HealthPREMIUM

Health department says NHI will deal with issues raised by market inquiry

Calls for creation of another public entity to regulate the private sector is superfluous, department’s deputy director-general for NHI says

Deputy director-general for NHI Nicholas Crisp. Picture: FREDDY MAVUNDA
Deputy director-general for NHI Nicholas Crisp. Picture: FREDDY MAVUNDA

The health department has defended its failure to implement the recommendations of the competition commission’s Health Market Inquiry (HMI), saying many of the issues identified in the organisation’s final report will be dealt with when National Health Insurance (NHI) is in place.

The inquiry spent five years investigating the private healthcare market and published its final report in September 2019, making far-reaching recommendations aimed at improving competition and giving patients a better deal. It said at the time that a better-regulated private sector was vital if the government was to purchase services from private healthcare providers under NHI.

NHI is the government’s policy for universal health coverage, which aims to ensure everyone has access to services that are free at the point of delivery. Its first piece of enabling legislation, the NHI Bill, was passed by the National Assembly on Tuesday and has been sent to the National Council of Provinces for concurrence.

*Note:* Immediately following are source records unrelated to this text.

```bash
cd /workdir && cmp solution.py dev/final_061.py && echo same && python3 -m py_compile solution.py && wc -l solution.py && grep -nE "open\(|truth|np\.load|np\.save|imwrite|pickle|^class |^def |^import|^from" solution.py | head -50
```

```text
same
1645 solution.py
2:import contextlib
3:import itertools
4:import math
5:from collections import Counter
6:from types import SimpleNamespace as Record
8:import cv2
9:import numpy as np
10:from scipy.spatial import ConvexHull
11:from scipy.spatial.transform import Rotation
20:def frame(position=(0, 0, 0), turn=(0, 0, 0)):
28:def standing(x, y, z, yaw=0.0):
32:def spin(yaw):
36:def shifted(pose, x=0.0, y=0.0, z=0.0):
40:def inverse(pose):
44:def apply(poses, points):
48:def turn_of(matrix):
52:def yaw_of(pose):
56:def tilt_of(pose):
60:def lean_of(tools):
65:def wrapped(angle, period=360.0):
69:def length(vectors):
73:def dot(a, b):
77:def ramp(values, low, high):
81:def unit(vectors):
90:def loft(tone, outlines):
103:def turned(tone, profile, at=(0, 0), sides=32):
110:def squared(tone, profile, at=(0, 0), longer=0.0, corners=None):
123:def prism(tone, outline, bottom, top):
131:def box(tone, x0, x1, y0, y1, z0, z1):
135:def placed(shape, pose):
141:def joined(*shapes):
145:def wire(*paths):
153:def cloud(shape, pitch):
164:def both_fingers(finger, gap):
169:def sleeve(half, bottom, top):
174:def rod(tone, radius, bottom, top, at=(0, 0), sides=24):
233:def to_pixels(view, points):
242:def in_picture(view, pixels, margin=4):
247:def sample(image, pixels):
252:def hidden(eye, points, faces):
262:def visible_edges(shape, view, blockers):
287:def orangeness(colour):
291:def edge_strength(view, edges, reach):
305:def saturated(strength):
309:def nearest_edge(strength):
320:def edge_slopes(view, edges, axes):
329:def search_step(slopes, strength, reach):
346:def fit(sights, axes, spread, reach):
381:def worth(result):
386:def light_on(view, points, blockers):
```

Health officials had considered how the HMI’s recommendations fit with the government’s plans for NHI and concluded some were unfeasible, said Nicholas Crisp, the department’s deputy director-general for NHI.

“For instance, they recommend implementing a Schedule 3A public entity supply-side regulator. Well, that’s exactly the role of NHI, to be the supply-side regulator for the whole system,” Crisp said. “It would be superfluous to have another Schedule 3A public entity just to regulate the private sector while we are waiting to create the NHI.”

Creating a Schedule 3A public entity was not straightforward, as it required an act of parliament, he added.

The supply-side regulator was central to the inquiry’s recommendations and was intended to oversee multilateral tariff negotiations between healthcare practitioners and medical schemes. It was also to take on the responsibilities of advising on best practice, issuing facility licences and practice numbers, and liaising with a new body to monitor the quality of care, known as the Outcomes Monitoring and Reporting Organisation.

These were all elements that formed part of NHI, said Crisp. “Why would we do a separate outcomes measurement for the private sector when it is part of what we are doing in the NHI,” he said at a press conference this week.

There were aspects of the inquiry’s report that meshed with NHI, he said, such as its recommendation that all medical schemes offer a single, standardised benefit package instead of the myriad options now on offer.

“We would like to see the revision of prescribed minimum benefits harmonised with the (NHI’s) primary healthcare package and become that single compulsory product because that is exactly where the NHI is going,” Crisp said. Prescribed minimum benefits refer to the minimum basket of care that all medical schemes must cover, regardless of which benefit option a member belongs to.